The party was a success.
You were charming. You were attentive. You laughed at the right volume. Asked the “deep” follow-up questions. And held the room together with a grace that felt almost natural. Everyone loved you.
Now, you are sitting in your car in the driveway. The engine is off. The silence is so heavy it feels like it’s pressing against your eardrums. You’ve been sitting here for twenty minutes because you don’t have the energy to open the door and start another performance… this time as yourself.
You aren’t just “tired.” You feel hollow.
This is what I call the Performance Hangover.
And it’s the most dangerous secret in the world of the “High-Functioning” people. The deep thinkers, the highly sensitive ones, the introverts.
Most people think socializing is fun and games. For us, it’s an exchange of energy. You are managing their moods, anticipating their needs, and editing yourself to ensure they feel comfortable. And when you spend four hours “performing”, it drains you to your bones.
What you feel is caused by incongruence, the internal split between who you are and who you pretend to be.
The reason you feel so sick sitting in your car isn’t because you hate people. It’s because of who you had to become to make them like you. You are mourning the “authentic self” you shoved into a closet for four hours so the “Charming Ghost” could take the stage.
Here is the truth we never tell at the dinner table: The more they liked the “performance”, the more the Real You resents them.
You look at the “Thank You” texts lighting up your phone and you feel a flash of violent irritation. And you’re angry. You’re angry because they fell for it. You’re angry because they are in love with a mask. You’re angry at yourself for being so good at wearing it that you’ve made the “Real You” completely disappear.
You’ve spent decades being overskilled in the art of survival. You’ve mastered the “interested face”, the “supportive lean”, the “assuring nods” so well that no one—not your spouse, not even your best friend—actually knows who you are from the inside.
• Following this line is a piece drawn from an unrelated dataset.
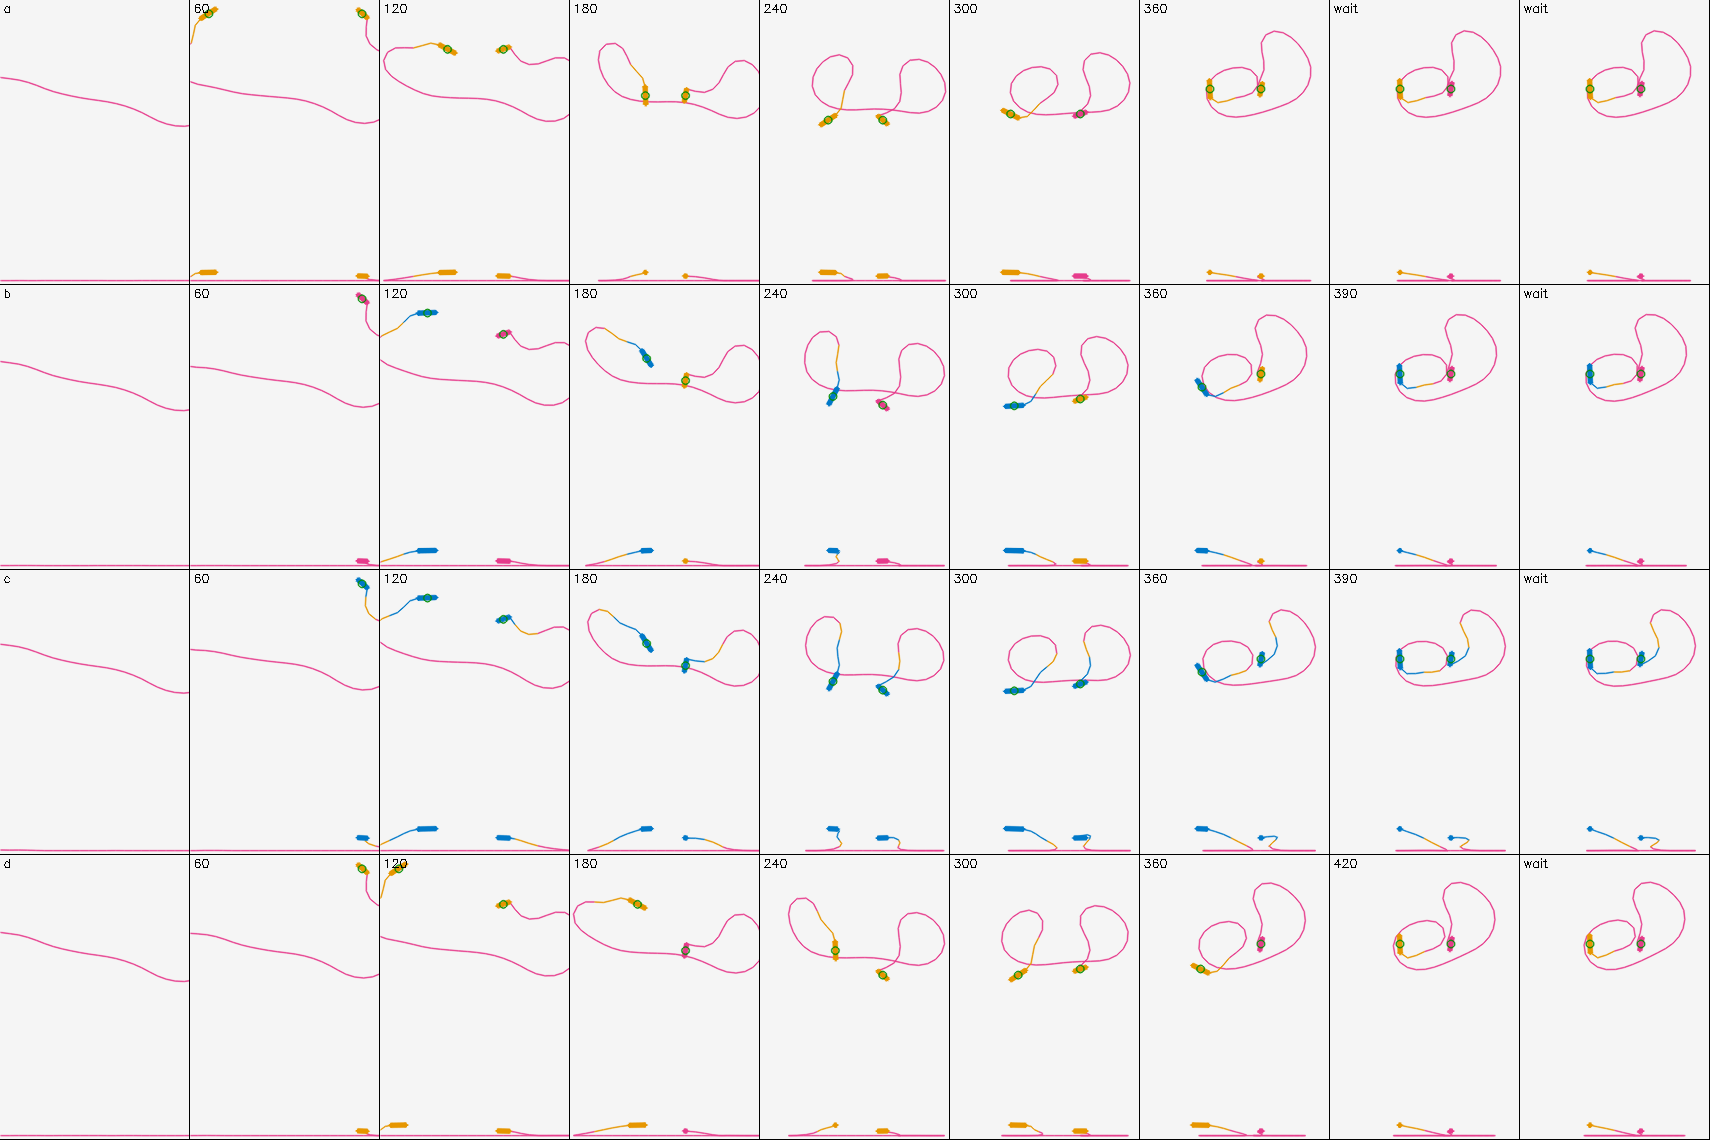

You are a world-class actor with a theater of zero.
And when the applause ends, there’s no one left to clap for you.
The “Performance Hangover” is a cry. It’s a signal. It’s your nervous system saying: I can’t keep doing this.
If you keep performing, you will become the Mask. You’ll own a ‘perfect’ life that feels like a museum: beautiful to look at, but impossible to live in. A palace of gold built on a foundation of lies, and fake smiles.
It’s time to stop being “likable.”
The next time you’re in that room, try something terrifying: Be Boring.
Stop managing the silence. Stop curating the laugh. Stop being the “mirror” for everyone else’s ego. If they don’t like the person who sits in the quiet, let them leave. It is better to be disliked for who you are than exhausted by who you pretend to be.
I wrote Born to Stand Out for people like you—because I was another you. Exhausted from editing myself just to belong. The book isn’t about confidence or charisma. It’s about coming back to the parts of yourself that went quiet so others could feel comfortable.
If this feels familiar, I explore it more in Born to Stand Out… quietly, honestly, without asking you to become someone else. You can find it HERE.
Open the car door.
Go inside.
And tonight… let the mask stay in the driveway.